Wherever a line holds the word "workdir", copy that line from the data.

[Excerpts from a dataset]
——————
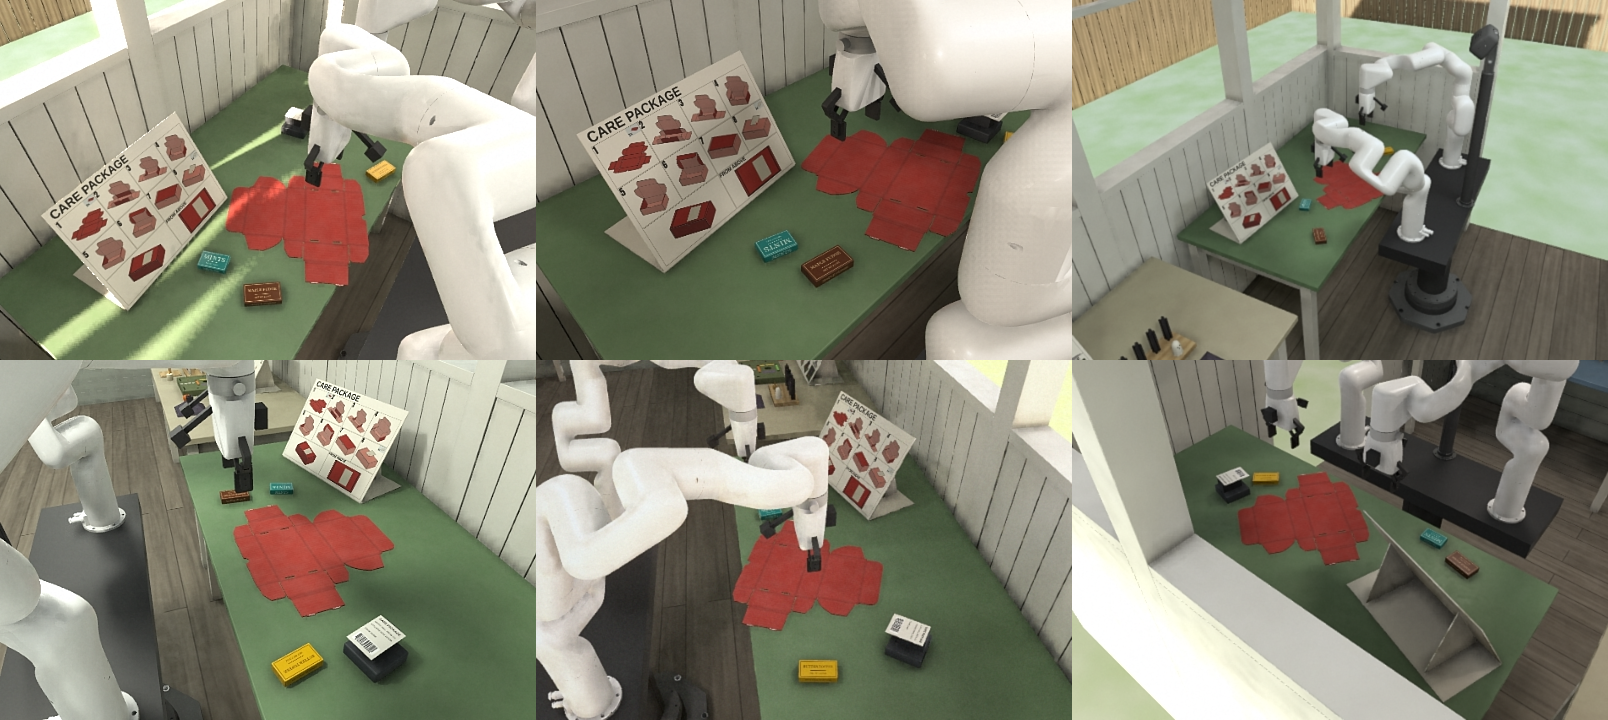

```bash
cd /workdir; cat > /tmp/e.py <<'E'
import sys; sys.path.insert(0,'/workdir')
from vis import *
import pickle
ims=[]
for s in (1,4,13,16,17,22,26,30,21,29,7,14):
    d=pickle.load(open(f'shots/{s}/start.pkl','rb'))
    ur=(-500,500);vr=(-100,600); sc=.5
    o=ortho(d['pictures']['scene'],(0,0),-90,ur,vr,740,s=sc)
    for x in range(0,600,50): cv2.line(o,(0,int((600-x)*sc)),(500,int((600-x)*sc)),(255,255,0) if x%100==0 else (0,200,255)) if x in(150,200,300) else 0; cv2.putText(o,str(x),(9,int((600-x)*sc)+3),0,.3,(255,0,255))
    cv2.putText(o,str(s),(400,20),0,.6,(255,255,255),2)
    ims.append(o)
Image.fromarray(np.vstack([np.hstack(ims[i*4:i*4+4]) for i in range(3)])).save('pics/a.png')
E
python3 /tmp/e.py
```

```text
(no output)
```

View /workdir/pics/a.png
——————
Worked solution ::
cd /workdir; cat > /tmp/e.py <<'E'
import sys; sys.path.insert(0,'/workdir')
View /workdir/pics/a.png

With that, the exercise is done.